Antonio Selvatici, il Giornale 13/3/2010, pagina 14, 13 marzo 2010
LA LOBBY CHE OSTACOLA L’INCHIESTA SULLA MITRAGLIETTA CHE UCCISE MORO
Inchiesta sul caso Moro e sulla permanenza di terroristi italiani nella Repubblica Ceca (ex Cecoslovacchia): è da tre anni che gli investigatori della Polizia criminale di Praga stanno attendendo risposte dai colleghi italiani. Da quando, mezzo Interpol, la rogatoria internazionale è partita, non si sa più nulla. Non è dato neppure sapere in quale cassetto di quale ufficio giace la richiesta. A oggi l’unica cosa certa è che nessuno ha risposto.
L’argomento dell’inchiesta partita da Praga è di quelli che scottano: l’Ufficio per la documentazione e le indagini dei crimini del comunismo sta indagando sull’omicidio di Aldo Moro, ma non solo. Due sembrano essere i filoni dell’inchiesta che riguardano l’Italia. L’arma utilizzata per ammazzare il presidente della Democrazia Cristiana, una pistola mitragliatrice Skorpion costruita in Cecoslovacchia in una fabbrica a pochi chilometri da Brno, e i campi d’addestramento dove alcuni membri delle Brigate rosse si sarebbero addestrati negli anni Settanta.
Partiamo dalla mitraglietta Skorpion Vz61. una pistola mitragliatrice con un’altissima capacità di tiro, provvista di calcio pieghevole, maneggevole e quindi facilmente trasportabile. L’arma è stata utilizzata il 9 maggio 1978 per crivellare il corpo di Aldo Moro. Non solo. Lo stesso modello d’arma è stato utilizzato dagli uomini delle Brigate rosse per uccidere il senatore democristiano Roberto Ruffilli. Sempre una Skorpion è stata usata sia per ammazzare l’ex sindaco di Firenze Lando Conti che l’economista Ezio Tarantelli. Anche il terrorista Ilich Ramirez Sanchez («Carlos») poteva contare sull’affidabilità dell’arma prodotta in Cecoslovacchia. Insomma, è evidente che il filone investigativo della produzione e distribuzione d’armi ai terroristi è molto interessante.

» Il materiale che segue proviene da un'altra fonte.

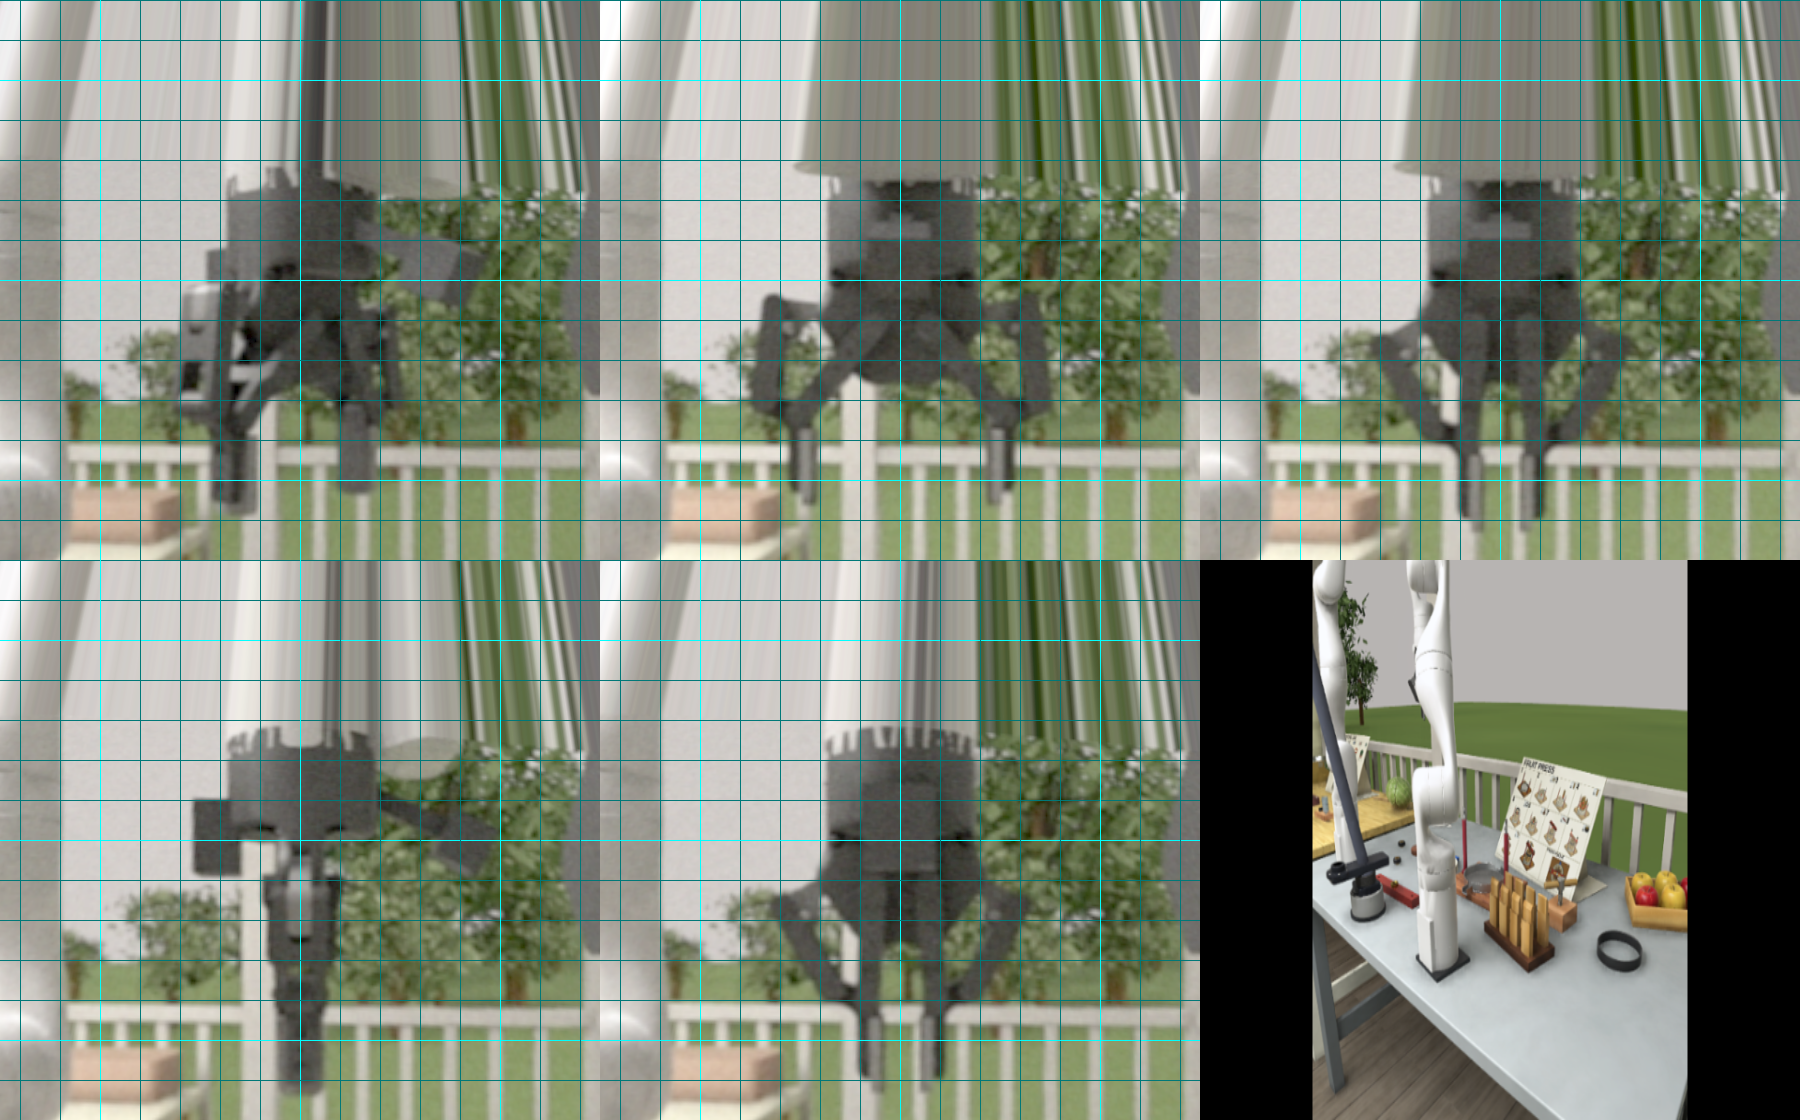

L’altro argomento scomodo di cui l’Urad («rad dokumentace a vyšetrování zlocinu komunismu» - Ufficio per la documentazione e le indagini dei crimini del comunismo, creato nel 1995 per decisione del ministro dell’Interno cecoslovacco) si sta occupando è la possibilità che un gruppo di brigatisti rossi sia stato addestrato nel campo d’addestramento di Karlovy Vary. Ma non è la prima volta che dagli uffici di Praga parte una richiesta d’investigazione diretta all’Italia: era stata richiesta documentazione riguardante l’attentato di cui fu vittima nel 1975 l’esule e dissidente cecoslovacco, promotore della «Primavera di Praga», Jiri Pelikan. L’informativa e la richiesta tornarono al mittente con un cordiale il «reato è prescritto», ovvero: tenetevi le vostre carte. Un vero peccato perché oggi che gli archivi incominciano a rivelare nomi d’informatori o collaboratori, di cui alcuni al di sopra di ogni sospetto, sapere quali connessioni vi sono state durante gli anni del terrorismo tra Italia e Cecoslovacchia sarebbe stato sicuramente molto interessante. Ma sicuramente anche scomodo. Ed è proprio questo il nocciolo della questione: i segreti dell’Ovest sono custoditi negli archivi dei Paesi dell’Est. Ed è quindi comprensibile che in Italia molti abbiano interesse a zittire o far tenere un basso profilo: verità consolidate non vanno messe in discussione. Non dimentichiamo che a Praga le richieste sono formulate dall’ufficio che indaga sui crimini del comunismo, ufficio evidentemente scomodo.